Over the last year, Topicus stuck to its playbook. Lots of small, sensible deals and very little drama. In its third-quarter 2025 update, the TSX stock said it completed acquisitions for aggregate cash consideration of €11.4 million, with deferred payments valued at €7.8 million for total consideration of €19.2 million. It’s not trying to swing for one giant bet, but trying to stack many good, boring decisions until the math becomes irresistible.
The louder storyline has been Asseco Poland. Topicus built a position through its subsidiary and, in October 2025, it completed an agreement to acquire 14.8% of Asseco’s treasury shares after receiving required approvals.

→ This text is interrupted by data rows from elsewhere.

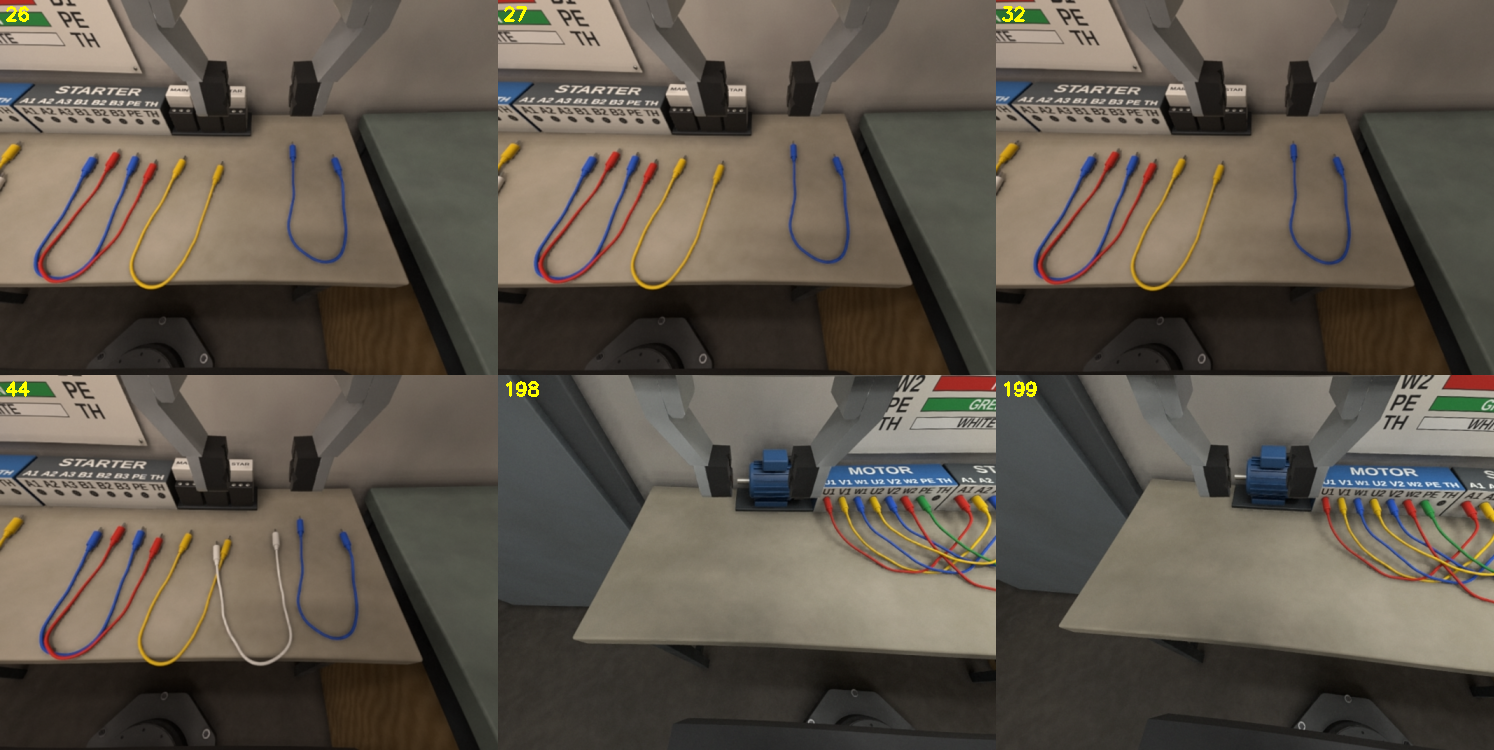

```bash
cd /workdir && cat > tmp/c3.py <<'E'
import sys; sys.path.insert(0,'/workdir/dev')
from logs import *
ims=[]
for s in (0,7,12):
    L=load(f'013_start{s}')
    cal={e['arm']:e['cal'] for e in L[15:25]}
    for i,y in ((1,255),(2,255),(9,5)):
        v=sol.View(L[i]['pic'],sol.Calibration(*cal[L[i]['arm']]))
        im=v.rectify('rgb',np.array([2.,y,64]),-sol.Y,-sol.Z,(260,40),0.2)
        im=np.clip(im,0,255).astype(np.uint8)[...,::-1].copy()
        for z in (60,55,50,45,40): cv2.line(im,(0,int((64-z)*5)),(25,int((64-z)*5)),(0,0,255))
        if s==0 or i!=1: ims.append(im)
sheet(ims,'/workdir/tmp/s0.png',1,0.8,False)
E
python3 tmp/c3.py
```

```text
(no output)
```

That move shows Topicus can deploy capital beyond tiny tuck-ins. It also adds complexity, and complexity can spook investors who just want a clean, repeatable compounding machine. Still, the TSX stock hints at a longer runway in a larger European software ecosystem.
Into earnings
Now for the earnings. In the third quarter ended Sept. 30, 2025, revenue increased 24% to €387.9 million, and it reported 3% organic growth. Cash flows from operations rose 53% to €48.4 million. Free cash flow available to shareholders more than doubled to €22.3 million. Those cash metrics matter for a serial acquirer, as cash funds the next deal without relying on the market’s mood.
The headline profit line showed a net loss of €120.9 million, or €0.94 per diluted share, compared with net income of €38 million a year earlier. Management tied that loss mainly to a €221.7 million expense linked to how it recorded its Q1 2025 Asseco investment under the equity method, which it said offsets gains recorded earlier in 2025. The TSX stock also recorded €60.7 million of income from mark-to-market adjustments on derivatives tied to its binding agreement to acquire more of Asseco. So while the cash engine improved, accounting around Asseco made the earnings line look ugly.
Looking to 2026, the path stays simple. The TSX stock needs to keep buying the right businesses at the right price, then keep reinvesting cash into more deals. Vertical market software can hold up well in slowdowns because customers still need systems that keep the lights on. The main risk is distraction or overreach around bigger investments, because investors buy this name for repeatability. If management stays disciplined, compounding can keep working even without a booming economy.
Bottom line
Valuation is the trade-off for that trust. Recent market data puts it around a $7.2 billion market cap, and it trades at a very high 171.8 times earnings, which reflects both a premium for quality and distorted earnings from one-off items. That means you should not buy it expecting a quick pop. You buy it because you believe the acquisition culture can keep turning steady cash into long-term growth. So, the TSX stock could be a buy for patient investors who can ignore quarterly noise, and it could be a bad buy for anyone who needs fast results or hates drawdowns.